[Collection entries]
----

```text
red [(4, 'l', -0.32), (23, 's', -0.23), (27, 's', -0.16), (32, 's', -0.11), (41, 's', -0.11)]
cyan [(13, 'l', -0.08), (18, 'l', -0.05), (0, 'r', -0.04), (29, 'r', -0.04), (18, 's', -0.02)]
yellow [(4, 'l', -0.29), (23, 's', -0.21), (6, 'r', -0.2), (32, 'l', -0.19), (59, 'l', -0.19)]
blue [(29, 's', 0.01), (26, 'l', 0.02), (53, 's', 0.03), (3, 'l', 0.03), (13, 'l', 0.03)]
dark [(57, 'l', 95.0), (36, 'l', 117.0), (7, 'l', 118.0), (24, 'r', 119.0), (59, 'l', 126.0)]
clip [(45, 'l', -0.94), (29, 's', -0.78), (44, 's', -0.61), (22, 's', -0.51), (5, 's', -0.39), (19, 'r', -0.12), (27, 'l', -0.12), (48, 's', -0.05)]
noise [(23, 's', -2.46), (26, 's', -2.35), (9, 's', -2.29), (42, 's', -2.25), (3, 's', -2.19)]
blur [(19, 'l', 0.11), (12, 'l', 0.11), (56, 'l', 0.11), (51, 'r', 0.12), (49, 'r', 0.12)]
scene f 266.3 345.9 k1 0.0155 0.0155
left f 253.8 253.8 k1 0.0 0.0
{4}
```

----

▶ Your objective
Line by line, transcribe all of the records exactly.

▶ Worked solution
```text
red [(4, 'l', -0.32), (23, 's', -0.23), (27, 's', -0.16), (32, 's', -0.11), (41, 's', -0.11)]
cyan [(13, 'l', -0.08), (18, 'l', -0.05), (0, 'r', -0.04), (29, 'r', -0.04), (18, 's', -0.02)]
yellow [(4, 'l', -0.29), (23, 's', -0.21), (6, 'r', -0.2), (32, 'l', -0.19), (59, 'l', -0.19)]
blue [(29, 's', 0.01), (26, 'l', 0.02), (53, 's', 0.03), (3, 'l', 0.03), (13, 'l', 0.03)]
dark [(57, 'l', 95.0), (36, 'l', 117.0), (7, 'l', 118.0), (24, 'r', 119.0), (59, 'l', 126.0)]
clip [(45, 'l', -0.94), (29, 's', -0.78), (44, 's', -0.61), (22, 's', -0.51), (5, 's', -0.39), (19, 'r', -0.12), (27, 'l', -0.12), (48, 's', -0.05)]
noise [(23, 's', -2.46), (26, 's', -2.35), (9, 's', -2.29), (42, 's', -2.25), (3, 's', -2.19)]
blur [(19, 'l', 0.11), (12, 'l', 0.11), (56, 'l', 0.11), (51, 'r', 0.12), (49, 'r', 0.12)]
scene f 266.3 345.9 k1 0.0155 0.0155
left f 253.8 253.8 k1 0.0 0.0
{4}
```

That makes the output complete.